In gevangenschap geeft deze vis de voorkeur aan carnivoor voedsel in allerlei vormen en maten. Tabs, korrels, vlokken en bevroren voedsel worden allemaal geaccepteerd door deze gulzige eter, die nooit vol lijkt te raken. Naast het "vleesachtige" voedsel zijn spirulina tabs ook erg welkom bij hen.
Deze vis heeft veel ruimte nodig, omdat hij erg groot wordt en heel actief is. Een aquarium van minimaal 2 meter is ideaal voor deze soort. In een aquarium van die grootte kan een koppel of een trio zonder problemen worden gehouden. S. caquetae verstopt zich zelden, maar er zouden toch mogelijkheden moeten zijn om zich te verstoppen, omdat ze behoorlijk territoriaal kunnen zijn tegenover soortgenoten. De nacht wordt meestal ondersteboven op een platte rots doorgebracht. Daarom is een constructie van lange, platte stenen, met gaten ertussen, de perfecte plek om te rusten en te kweken. Ze zijn niet kieskeurig met de ondergrond, dus alles van fijn zand tot grof grind kan worden gebruikt voor de ondergrond. S. caquetae geniet van een stroming met zuurstof in het aquarium. Een goede filtratie is noodzakelijk, omdat deze soort non-stop eet.

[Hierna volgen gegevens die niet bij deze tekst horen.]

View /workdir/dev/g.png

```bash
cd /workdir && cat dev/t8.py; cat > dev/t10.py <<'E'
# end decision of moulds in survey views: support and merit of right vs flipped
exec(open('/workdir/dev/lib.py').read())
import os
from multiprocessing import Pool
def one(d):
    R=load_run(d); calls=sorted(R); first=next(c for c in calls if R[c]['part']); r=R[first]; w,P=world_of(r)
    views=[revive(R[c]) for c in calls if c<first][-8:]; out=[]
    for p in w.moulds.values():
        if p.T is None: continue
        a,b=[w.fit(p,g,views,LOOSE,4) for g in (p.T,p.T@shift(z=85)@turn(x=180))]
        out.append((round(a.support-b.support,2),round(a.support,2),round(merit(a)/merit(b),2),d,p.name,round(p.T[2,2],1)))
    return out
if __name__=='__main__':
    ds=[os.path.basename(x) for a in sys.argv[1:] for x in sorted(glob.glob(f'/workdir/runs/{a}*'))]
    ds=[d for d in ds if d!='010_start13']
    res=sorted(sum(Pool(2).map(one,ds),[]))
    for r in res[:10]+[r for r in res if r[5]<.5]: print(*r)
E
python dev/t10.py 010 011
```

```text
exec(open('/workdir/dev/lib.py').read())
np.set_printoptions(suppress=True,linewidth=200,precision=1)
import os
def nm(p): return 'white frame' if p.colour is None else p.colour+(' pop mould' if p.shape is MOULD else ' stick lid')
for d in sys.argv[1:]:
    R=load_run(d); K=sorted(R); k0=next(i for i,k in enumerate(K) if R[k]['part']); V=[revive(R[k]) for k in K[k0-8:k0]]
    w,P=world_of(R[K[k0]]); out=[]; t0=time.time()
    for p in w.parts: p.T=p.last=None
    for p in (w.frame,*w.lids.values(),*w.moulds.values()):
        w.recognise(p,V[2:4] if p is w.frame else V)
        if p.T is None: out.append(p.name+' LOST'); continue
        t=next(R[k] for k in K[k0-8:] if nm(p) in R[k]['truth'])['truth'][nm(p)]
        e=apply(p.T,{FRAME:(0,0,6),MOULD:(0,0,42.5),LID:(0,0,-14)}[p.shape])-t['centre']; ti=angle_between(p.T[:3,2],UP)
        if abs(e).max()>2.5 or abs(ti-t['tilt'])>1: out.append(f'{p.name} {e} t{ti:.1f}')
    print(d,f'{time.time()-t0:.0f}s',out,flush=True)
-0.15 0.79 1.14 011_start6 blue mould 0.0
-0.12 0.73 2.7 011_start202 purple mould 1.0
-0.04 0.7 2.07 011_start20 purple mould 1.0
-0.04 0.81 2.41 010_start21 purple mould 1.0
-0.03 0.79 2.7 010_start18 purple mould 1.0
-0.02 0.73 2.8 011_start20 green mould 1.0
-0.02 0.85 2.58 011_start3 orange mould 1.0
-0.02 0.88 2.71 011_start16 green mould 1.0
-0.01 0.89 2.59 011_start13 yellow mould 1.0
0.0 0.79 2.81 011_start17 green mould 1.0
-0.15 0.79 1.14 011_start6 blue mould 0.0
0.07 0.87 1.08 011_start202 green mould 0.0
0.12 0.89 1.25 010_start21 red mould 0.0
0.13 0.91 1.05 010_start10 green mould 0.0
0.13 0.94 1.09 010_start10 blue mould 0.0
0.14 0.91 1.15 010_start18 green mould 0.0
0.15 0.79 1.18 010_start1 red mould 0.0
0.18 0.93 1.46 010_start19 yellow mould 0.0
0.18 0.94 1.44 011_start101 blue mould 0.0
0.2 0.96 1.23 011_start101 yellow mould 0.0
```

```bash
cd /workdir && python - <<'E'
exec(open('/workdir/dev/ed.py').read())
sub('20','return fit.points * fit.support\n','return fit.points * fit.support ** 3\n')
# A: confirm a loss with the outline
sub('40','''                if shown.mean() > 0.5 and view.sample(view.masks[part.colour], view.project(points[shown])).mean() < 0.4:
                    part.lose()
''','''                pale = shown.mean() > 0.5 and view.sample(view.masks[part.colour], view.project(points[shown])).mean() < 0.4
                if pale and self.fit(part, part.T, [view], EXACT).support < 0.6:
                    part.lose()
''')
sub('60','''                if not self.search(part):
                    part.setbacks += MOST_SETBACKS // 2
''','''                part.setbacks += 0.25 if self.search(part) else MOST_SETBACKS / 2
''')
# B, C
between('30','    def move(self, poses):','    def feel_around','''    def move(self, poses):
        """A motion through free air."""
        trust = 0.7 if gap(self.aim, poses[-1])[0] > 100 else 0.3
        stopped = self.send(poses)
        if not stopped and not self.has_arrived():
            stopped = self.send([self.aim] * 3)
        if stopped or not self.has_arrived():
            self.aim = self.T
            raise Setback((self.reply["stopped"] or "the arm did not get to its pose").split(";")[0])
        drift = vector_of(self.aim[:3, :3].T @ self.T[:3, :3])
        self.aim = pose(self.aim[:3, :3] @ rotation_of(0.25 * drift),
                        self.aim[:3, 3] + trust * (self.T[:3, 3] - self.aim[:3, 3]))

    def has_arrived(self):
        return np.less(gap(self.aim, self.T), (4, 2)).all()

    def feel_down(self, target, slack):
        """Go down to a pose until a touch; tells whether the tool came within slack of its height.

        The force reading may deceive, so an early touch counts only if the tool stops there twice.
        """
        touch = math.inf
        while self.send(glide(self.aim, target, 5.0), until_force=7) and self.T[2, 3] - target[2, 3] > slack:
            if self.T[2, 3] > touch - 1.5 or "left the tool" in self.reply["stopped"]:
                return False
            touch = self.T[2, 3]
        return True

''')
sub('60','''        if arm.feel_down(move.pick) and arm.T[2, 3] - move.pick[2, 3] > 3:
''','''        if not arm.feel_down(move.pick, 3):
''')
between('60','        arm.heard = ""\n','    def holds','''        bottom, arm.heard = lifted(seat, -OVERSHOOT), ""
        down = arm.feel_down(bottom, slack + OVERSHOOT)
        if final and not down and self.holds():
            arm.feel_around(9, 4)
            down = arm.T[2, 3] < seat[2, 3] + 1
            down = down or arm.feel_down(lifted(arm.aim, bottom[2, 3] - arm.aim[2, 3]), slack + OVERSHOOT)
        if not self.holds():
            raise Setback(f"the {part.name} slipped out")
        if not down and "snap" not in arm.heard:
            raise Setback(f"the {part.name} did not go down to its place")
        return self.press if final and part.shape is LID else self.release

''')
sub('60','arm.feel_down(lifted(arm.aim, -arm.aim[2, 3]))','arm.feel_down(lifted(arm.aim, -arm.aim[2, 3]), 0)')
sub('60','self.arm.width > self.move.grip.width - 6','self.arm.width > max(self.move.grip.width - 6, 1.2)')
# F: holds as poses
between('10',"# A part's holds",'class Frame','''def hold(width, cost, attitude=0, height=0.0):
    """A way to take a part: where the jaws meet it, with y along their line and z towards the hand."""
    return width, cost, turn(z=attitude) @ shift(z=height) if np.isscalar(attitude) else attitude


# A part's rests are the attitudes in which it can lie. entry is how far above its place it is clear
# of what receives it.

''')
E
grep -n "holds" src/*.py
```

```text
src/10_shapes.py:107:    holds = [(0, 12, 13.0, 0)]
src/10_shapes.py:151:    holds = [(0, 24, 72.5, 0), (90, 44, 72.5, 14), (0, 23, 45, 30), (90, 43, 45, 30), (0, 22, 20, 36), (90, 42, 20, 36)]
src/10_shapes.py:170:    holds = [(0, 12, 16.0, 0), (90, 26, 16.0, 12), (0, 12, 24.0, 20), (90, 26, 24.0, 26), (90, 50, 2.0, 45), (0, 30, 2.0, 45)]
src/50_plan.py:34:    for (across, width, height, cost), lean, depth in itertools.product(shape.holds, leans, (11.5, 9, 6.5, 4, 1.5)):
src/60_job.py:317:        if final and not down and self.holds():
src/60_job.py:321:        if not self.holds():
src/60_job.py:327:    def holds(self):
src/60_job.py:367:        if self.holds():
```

Omdat dit een dag-actieve soort is, houden ze van natuurlijk licht in het aquarium. De temperatuur van het water moet rond de 25 - 27 °C zijn.
Het geslacht van Spatuloricaria caquetae is vrij eenvoudig te bepalen, aangezien er sprake is van een groot seksueel dimorfisme.
Hoewel ze dezelfde grootte en kleur hebben, zijn mannen makkelijk te herkennen aan het bredere hoofd en de puntige odontodes aan de zijkant van het hoofd en de harde stralen van de borstvinnen.
De vrouwtjes hebben helemaal geen baard en hebben een veel puntiger hoofd dan mannetjes, wat van bovenaf goed zichtbaar is.
Wanneer Spatuloricaria caquetae mannen in het broedseizoen komen, beginnen ze een plek schoon te maken om te paaien. Dit gebeurt naar verluidt op een glad stenen oppervlak. Zodra de broedplaats schoon is, probeert het een vrouwtje naar de paaiplaats te duwen.
Er wordt gemeld dat vrij grote eieren aan het stenen oppervlak worden bevestigd, terwijl de man ze bevrucht. Alleen met de juiste waterparameters blijven de eieren aan het substraat vastzitten. Het mannetje bewaakt de eieren vervolgens totdat er larven uitkomen.
Exacte parameters en incubatietijden zijn ons helaas niet bekend, aangezien deze soort bijna nooit in gevangenschap wordt gekweekt.